El Al stopped flying years ago to Turkey due to the Turkish government’s decision to not allow armed Israeli security to man Israeli flights. Despite that, Israel allows unlimited flights a day, giving Turkey the monopoly on those flights.
If the Turkish people really do like us and do like to do business with us (and profit from us), we need them to finally pressure their leadership into toning down the incendiary hateful rhetoric that President Erdogan uses against us, including what he recently did at the United Nations (“PM slams Erdogan for comparing Gaza to Shoa” (September 25). Otherwise we should seriously contemplate boycotting Turkish consumer goods and airlines.
SHLOMO LOSHINSKY
Ma’aleh Adumim
Justin case
Am I alone in thinking that the brouhaha over Justin Trudeau’s fancy dress costume from decades ago has been overblown (Terra Incognita, Seth Frantzman)? Surely fancy dress is designed to be a witty or comic imitation of, or perhaps flattering, someone or thing that you are not. Why is a black face then racist? Does dressing like a fairy mean you hate and despise fairies? Does a superman costume indicate loathing of superheroes? I just don’t get this latest ridiculous hysteria generated by the hypersensitive PC brigade. I am not a great fan of Trudeau, but this kind of knee-jerk social witch hunt makes a mockery of the real fight against racial hatred.
ANTHONY LUDER
Rosh Pina
RSA punches above its weight
Regarding Gil Troy’s article, “Kanga Jews” (September 18) and the letter by Jack Davis (September 23), please do not forget that a substantial number of Australian Jews emanate from South Africa!

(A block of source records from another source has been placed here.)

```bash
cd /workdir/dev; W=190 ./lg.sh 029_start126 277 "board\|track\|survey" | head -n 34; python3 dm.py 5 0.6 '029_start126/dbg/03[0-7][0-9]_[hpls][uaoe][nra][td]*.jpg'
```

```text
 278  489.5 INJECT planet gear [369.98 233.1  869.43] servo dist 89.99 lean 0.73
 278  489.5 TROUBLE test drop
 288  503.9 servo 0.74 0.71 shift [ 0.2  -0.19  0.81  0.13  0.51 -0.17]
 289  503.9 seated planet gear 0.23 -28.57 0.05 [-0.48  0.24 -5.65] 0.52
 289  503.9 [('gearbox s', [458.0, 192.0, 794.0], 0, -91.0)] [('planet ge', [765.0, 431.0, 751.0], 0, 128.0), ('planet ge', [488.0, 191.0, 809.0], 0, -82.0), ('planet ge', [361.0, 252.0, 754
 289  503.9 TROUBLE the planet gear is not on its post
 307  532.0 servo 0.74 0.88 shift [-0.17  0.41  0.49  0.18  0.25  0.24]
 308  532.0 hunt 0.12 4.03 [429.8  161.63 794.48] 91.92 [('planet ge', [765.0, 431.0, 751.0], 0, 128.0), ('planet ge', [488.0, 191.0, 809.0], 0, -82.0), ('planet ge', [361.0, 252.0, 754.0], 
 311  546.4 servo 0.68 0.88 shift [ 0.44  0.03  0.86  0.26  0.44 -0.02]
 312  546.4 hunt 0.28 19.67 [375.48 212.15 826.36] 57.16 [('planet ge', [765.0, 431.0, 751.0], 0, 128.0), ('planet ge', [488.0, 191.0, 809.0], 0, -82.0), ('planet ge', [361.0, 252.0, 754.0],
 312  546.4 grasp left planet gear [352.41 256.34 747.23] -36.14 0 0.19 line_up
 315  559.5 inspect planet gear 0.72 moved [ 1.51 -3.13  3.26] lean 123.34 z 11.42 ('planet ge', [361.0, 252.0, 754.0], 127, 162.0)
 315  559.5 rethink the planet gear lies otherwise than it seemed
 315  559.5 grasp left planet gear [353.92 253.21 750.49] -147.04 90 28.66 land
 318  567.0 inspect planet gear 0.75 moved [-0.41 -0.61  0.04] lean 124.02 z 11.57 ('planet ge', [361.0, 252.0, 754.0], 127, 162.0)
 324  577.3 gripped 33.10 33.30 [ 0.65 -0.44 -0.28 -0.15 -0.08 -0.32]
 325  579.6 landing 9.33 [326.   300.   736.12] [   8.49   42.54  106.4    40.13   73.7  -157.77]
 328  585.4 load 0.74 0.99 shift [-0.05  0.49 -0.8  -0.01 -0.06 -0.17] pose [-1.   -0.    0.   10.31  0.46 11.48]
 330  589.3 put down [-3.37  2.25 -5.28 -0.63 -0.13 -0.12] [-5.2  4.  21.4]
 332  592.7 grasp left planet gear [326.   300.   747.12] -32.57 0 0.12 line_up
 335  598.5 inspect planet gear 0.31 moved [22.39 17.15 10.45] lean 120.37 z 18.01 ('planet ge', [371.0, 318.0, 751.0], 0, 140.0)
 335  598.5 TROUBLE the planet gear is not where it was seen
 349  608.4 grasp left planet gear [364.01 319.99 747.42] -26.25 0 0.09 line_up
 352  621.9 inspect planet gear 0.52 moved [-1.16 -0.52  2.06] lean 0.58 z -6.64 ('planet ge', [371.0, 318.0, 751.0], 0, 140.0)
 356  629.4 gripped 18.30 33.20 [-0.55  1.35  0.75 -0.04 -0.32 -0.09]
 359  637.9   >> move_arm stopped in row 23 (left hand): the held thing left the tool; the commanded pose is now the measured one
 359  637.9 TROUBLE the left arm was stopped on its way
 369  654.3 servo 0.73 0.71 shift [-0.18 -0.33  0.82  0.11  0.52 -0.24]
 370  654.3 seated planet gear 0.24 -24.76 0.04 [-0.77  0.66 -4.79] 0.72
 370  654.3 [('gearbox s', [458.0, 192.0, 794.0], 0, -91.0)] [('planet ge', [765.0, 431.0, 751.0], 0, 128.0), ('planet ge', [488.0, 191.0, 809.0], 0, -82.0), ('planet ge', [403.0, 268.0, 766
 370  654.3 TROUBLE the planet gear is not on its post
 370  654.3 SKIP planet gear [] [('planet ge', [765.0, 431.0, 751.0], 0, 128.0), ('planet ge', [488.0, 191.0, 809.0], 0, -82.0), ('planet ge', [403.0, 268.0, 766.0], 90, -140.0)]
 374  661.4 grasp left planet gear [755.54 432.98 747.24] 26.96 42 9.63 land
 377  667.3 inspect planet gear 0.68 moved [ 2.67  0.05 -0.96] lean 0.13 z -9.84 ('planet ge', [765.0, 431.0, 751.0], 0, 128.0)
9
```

The Jews of South Africa punch much harder than any other country! As an example, “Machal.” The Jewish population in the USA was over five million, the maximum in RSA was 125,000! Yet the USA contributed just over 1,000, which included some Christians, to the cause, whereas RSA’s contribution was over 800!
South African Jewry was at the forefront of the resurgence of Israel, from Beitar, Shomer Hatzair, Habonim, Abba Eban, Kibbutzim Tzora, Yisrael, the first solar heater from Timorim {Miromit} & others!
More recently, Telfed & ESRA volunteers, a lot of South Africans do sterling work in a host of fields! Friday’s Jerusalem Post Magazine has Les Saidel, an ex-South African master baker, writing about teaching baking – and we all know how good and varied our bakeries are!
Too little account is taken of the mostly Lithuanian South Africans in respect of the support given by such a small community!
S. GELGOR
Tel Aviv
Holding bodies hostage
In “Grapevine” (September 27), we learn that both the Ukraine and Lithuania refuse to release and transfer (for financial money-making reasons) to Israel the remains of Rabbi Nachman of Breslov and the Gaon of Vilna.
The remains of prominent Jews are being held hostage for financial reasons.
Ukrainians committed the most outrageous atrocities in Babi Yar. The Lithuanians were a close match. These countries wanted the Jews either dead or out of their countries. Now they are making money by capitalizing on the remains of prominent jews. Characterizing this as outrageous is an understatement.
It is my understanding that the current president and prime minister of the Ukraine are both Jewish. Is this the right time to mount pressure on Ukraine to release and transfer to Israel the remains of Rabbi Nachman?
I am a traditional Jew living in Los Angeles, not connected in any manner to the followers of Rabbi Nachman or the Gaon of Vilna, but I am the son of Holocaust survivors. With respect to this matter, the article has shocked me.